A silent visitor
Bina, the woman of the couple who are the proprietors of the hostel where I’m living, has knocked on my door a few times at night, come in, pulled a plastic chair up next to the bed where I’m sitting, and made herself at home. I’ve been getting out my Hindi phrasebook, trying to make conversation, but have only ended up butchering the language and failing to get my meaning across. I did look up the Hindi word for “funny,” which thankfully she understood and reacted to appropriately.
But for the life of me I couldn’t figure out what this was about. So I grabbed one of the college students living here and asked her to translate: Turns out, Bina just wants to visit with me. The possibility never even dawned on me.
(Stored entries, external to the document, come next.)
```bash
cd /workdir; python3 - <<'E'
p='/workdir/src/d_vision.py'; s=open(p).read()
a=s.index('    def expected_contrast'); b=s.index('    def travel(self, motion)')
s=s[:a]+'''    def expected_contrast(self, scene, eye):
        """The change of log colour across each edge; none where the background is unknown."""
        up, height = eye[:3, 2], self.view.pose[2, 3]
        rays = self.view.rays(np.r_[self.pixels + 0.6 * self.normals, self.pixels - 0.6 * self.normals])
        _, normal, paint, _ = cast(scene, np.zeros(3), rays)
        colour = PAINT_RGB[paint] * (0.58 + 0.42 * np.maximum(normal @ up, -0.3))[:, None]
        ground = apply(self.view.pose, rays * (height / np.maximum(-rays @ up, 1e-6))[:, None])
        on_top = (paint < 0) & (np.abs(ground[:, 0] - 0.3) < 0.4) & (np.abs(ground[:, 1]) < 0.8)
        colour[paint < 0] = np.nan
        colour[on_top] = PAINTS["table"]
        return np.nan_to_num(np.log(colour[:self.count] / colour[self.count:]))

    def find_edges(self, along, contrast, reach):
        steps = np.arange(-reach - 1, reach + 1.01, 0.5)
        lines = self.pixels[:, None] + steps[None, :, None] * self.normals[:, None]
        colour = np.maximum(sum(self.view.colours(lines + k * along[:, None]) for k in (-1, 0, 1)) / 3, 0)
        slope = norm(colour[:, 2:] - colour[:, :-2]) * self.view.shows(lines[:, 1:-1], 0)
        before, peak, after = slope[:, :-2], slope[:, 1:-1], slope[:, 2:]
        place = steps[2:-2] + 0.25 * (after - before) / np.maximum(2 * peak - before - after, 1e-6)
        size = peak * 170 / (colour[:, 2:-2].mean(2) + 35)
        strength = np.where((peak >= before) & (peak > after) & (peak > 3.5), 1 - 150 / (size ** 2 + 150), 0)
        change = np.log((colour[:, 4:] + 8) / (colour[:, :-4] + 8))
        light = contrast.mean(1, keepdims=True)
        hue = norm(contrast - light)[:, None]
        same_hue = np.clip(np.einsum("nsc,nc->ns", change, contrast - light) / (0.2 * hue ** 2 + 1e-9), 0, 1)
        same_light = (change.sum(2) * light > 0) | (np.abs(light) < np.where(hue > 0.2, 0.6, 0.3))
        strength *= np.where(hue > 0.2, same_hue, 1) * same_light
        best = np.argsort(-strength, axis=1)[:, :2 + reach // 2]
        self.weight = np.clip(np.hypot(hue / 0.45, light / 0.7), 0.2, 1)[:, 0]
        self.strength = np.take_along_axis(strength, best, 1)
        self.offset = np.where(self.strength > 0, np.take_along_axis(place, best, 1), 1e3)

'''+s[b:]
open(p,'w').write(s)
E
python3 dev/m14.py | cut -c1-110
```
Relationships play such an important role in
And then last night the knock on the door came, but this time with a motion to go out into the hallway. Bina had a tray of what looked like snacks. It was 9:30 and I'd already brushed my teeth, so through hand signals I motioned no thanks. After Bina walked away, one of the college students living in the hostel approached me. She'd overheard my conversation with Bina, and I'd committed quite the faux pas. Bina was offering to include me in her Puja prayers, which are performed by Hindus to pray or show respect to their chosen Gods or Goddesses, so as to seek their blessings. The Puja is an acknowledgement of one's smallness and humility; the performance of the prayer removes Ego, which is truly the only hurdle on the path to success. (A hearty thanks to Wikipedia.) The student said, She offered you this honor, and you have refused her. Smoooth. Okay, okay, I get it already! Be. More. Open. And boy, talk about a humbling experience.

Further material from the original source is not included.